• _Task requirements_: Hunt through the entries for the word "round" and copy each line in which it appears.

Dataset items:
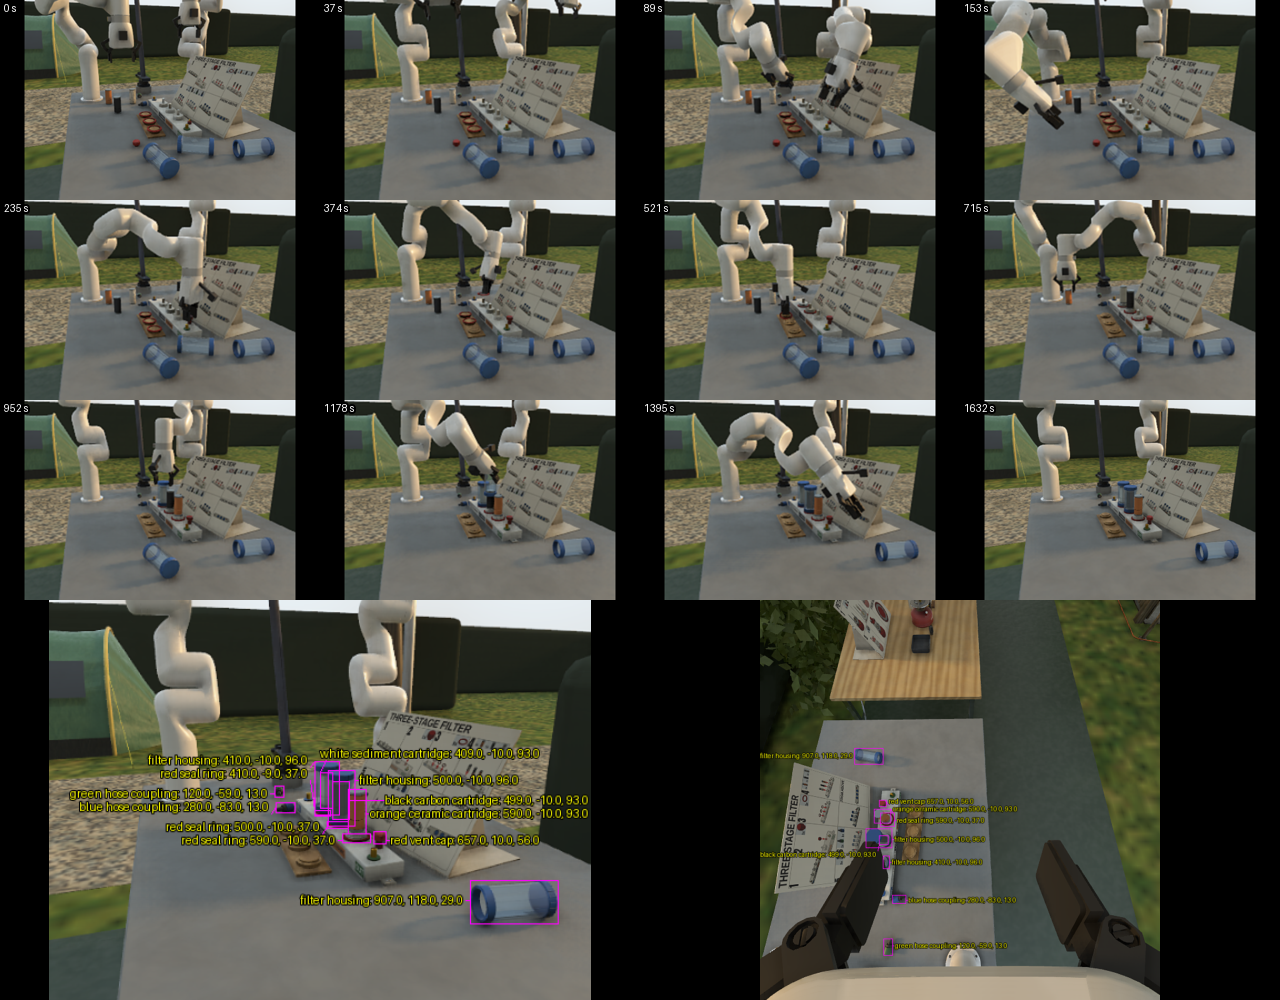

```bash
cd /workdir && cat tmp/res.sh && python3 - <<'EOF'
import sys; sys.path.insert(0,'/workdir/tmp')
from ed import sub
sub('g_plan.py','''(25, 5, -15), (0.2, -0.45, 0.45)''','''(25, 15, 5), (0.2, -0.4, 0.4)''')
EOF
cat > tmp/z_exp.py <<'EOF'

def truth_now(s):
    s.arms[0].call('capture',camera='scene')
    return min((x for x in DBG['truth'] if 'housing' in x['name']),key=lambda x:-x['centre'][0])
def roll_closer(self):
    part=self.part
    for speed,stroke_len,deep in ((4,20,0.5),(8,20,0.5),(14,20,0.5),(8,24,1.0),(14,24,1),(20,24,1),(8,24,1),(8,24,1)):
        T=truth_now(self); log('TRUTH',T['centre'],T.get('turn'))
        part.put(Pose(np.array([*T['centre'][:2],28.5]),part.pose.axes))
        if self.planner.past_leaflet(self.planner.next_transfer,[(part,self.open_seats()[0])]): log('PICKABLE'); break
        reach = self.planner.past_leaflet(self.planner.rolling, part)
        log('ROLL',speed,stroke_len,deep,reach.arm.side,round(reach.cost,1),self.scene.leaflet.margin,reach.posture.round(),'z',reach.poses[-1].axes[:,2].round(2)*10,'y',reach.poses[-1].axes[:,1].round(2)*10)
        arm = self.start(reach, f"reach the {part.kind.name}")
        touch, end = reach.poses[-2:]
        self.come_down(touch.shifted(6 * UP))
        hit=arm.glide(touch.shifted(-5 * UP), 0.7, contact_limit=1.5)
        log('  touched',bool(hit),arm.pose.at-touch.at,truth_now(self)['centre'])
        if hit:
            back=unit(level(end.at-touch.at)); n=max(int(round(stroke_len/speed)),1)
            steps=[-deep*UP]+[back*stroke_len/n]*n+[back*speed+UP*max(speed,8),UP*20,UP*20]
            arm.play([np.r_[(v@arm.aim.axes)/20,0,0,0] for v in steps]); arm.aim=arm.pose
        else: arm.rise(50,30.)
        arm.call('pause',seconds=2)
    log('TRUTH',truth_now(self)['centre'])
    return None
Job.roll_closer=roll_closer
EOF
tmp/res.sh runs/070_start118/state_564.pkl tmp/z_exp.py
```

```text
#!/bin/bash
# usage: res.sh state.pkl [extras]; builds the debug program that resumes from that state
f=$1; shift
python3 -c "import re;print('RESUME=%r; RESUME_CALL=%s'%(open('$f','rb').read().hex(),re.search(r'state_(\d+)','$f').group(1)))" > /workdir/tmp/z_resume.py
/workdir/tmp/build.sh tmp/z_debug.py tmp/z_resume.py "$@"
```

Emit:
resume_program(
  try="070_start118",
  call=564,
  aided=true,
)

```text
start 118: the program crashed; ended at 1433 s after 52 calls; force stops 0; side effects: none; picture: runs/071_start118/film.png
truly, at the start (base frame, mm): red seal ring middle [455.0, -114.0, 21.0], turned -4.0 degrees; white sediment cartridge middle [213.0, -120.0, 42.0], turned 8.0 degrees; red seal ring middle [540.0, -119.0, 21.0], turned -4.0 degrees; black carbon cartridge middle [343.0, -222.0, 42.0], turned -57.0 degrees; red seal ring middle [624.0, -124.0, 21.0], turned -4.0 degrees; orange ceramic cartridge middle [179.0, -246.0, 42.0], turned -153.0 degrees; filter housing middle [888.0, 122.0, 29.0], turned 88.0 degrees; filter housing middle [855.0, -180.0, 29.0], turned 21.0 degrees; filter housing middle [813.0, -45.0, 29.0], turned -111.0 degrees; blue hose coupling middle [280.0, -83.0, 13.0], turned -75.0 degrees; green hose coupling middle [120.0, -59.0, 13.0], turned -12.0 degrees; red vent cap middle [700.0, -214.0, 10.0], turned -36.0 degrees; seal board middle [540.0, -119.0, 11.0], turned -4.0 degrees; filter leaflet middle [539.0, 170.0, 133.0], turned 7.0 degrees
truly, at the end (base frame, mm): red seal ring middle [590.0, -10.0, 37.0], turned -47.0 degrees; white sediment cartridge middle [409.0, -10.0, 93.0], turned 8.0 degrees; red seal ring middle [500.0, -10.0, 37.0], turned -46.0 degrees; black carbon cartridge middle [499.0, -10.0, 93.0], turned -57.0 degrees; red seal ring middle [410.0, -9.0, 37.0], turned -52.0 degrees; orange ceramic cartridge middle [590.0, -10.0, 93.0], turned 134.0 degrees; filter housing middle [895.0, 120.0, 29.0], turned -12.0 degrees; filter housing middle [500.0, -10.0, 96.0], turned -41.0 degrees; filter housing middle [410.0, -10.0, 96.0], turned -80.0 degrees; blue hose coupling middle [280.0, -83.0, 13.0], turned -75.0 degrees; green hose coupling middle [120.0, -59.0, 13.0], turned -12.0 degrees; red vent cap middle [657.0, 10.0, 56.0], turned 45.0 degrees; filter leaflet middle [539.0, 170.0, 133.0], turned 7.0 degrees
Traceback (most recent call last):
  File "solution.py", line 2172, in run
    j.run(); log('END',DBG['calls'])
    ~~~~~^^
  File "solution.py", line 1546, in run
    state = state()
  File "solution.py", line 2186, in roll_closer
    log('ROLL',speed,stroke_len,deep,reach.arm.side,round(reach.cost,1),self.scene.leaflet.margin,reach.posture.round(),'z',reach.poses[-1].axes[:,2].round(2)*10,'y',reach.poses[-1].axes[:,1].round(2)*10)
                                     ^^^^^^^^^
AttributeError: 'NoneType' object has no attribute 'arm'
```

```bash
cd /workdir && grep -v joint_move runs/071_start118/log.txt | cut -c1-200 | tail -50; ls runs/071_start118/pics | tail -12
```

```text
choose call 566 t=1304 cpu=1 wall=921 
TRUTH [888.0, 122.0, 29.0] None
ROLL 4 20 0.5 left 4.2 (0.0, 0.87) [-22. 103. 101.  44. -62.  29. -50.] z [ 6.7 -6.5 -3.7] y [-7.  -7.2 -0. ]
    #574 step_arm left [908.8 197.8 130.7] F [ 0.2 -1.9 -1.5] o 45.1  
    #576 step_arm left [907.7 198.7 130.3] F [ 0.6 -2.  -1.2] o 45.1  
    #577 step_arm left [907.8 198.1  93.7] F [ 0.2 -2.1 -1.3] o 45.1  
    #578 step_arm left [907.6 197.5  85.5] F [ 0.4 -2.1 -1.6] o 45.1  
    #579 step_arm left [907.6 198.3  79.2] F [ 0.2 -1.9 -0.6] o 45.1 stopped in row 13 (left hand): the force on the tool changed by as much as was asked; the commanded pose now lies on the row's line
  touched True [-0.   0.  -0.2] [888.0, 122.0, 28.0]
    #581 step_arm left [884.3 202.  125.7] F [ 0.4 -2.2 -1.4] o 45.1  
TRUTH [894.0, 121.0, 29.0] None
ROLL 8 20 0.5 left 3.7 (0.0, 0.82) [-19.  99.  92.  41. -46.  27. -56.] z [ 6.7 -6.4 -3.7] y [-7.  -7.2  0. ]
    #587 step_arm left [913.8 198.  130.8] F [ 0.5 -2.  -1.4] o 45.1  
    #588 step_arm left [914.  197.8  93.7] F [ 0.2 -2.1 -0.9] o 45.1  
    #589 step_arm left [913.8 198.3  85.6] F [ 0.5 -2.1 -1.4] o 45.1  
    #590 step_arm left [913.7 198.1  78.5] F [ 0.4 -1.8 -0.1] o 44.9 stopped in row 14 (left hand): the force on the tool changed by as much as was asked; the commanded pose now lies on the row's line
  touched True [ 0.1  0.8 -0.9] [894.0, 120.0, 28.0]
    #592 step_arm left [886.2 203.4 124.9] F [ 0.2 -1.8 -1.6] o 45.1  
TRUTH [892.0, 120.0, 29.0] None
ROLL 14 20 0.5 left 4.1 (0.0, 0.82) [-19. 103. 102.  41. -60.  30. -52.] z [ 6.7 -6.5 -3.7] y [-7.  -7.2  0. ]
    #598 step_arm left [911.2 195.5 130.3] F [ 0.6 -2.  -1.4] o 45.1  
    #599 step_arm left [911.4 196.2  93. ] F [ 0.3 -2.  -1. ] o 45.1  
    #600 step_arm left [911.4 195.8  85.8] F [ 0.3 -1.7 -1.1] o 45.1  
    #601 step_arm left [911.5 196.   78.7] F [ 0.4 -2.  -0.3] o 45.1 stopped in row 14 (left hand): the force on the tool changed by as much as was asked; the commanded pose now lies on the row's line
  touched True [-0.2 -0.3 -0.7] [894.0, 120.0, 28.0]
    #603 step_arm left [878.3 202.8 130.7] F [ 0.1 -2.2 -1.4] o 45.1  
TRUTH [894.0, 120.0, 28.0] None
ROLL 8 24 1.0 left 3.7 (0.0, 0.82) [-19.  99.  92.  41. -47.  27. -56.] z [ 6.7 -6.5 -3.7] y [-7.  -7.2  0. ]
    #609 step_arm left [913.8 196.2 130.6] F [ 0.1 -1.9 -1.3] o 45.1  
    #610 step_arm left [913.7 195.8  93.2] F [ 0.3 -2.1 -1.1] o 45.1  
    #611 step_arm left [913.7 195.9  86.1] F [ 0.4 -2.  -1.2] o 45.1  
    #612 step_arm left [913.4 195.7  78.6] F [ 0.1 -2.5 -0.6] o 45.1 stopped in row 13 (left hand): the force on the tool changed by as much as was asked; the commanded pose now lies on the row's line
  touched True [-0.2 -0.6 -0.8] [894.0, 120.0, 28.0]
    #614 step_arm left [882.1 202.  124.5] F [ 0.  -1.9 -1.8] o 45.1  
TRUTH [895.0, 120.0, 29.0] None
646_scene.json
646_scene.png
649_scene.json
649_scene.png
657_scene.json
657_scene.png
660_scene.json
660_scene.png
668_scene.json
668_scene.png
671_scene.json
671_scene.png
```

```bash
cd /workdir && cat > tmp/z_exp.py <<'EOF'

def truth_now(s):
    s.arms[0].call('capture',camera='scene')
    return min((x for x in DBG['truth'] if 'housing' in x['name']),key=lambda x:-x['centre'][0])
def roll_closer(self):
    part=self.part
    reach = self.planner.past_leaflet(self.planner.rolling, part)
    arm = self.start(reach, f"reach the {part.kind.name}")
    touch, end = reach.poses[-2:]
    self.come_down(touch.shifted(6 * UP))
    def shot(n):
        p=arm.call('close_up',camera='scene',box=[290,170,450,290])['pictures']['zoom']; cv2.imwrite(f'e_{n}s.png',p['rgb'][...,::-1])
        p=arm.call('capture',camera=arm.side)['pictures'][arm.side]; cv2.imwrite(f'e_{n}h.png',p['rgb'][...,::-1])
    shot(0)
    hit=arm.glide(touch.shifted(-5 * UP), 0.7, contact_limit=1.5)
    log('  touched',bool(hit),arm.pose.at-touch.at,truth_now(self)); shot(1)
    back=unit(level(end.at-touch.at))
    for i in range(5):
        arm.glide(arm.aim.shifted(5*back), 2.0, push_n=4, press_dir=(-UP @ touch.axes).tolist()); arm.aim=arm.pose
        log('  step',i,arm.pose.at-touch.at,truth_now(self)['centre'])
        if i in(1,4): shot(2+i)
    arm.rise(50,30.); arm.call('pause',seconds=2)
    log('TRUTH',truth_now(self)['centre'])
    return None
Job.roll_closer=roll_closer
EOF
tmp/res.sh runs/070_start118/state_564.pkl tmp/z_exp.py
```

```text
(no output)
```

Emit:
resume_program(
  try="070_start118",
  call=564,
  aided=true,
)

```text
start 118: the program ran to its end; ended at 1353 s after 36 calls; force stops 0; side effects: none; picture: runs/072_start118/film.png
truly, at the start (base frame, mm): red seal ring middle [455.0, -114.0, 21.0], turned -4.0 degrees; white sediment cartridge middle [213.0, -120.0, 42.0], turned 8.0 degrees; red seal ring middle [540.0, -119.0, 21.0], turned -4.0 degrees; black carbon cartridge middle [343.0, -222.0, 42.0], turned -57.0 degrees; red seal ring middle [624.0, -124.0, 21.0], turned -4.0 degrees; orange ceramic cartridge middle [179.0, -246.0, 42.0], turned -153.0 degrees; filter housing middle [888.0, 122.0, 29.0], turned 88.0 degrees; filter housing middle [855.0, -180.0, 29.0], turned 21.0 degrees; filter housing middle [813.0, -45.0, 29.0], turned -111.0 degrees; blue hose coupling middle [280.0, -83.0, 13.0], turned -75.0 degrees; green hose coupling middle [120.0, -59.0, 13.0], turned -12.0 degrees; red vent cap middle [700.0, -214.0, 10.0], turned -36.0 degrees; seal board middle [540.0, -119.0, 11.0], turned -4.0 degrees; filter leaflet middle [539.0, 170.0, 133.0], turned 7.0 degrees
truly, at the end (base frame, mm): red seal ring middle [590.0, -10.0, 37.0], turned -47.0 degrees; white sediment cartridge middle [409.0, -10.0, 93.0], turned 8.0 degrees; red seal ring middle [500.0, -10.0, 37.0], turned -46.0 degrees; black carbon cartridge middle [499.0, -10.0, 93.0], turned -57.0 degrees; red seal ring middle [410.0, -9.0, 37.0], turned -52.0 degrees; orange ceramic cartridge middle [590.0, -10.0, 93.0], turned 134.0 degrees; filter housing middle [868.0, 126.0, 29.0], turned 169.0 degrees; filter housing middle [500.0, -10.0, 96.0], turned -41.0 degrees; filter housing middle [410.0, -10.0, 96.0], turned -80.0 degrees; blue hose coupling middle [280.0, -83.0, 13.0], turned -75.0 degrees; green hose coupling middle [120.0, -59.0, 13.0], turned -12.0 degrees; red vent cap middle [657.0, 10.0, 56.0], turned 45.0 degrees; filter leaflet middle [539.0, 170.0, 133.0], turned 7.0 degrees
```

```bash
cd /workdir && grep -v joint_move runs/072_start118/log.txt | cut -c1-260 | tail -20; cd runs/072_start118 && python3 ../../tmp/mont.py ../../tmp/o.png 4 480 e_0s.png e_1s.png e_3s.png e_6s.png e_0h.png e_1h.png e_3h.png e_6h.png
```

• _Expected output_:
        log('ROLL',speed,stroke_len,deep,reach.arm.side,round(reach.cost,1),self.scene.leaflet.margin,reach.posture.round(),'z',reach.poses[-1].axes[:,2].round(2)*10,'y',reach.poses[-1].axes[:,1].round(2)*10)
            back=unit(level(end.at-touch.at)); n=max(int(round(stroke_len/speed)),1)
    log('ROLL',speed,stroke_len,deep,reach.arm.side,round(reach.cost,1),self.scene.leaflet.margin,reach.posture.round(),'z',reach.poses[-1].axes[:,2].round(2)*10,'y',reach.poses[-1].axes[:,1].round(2)*10)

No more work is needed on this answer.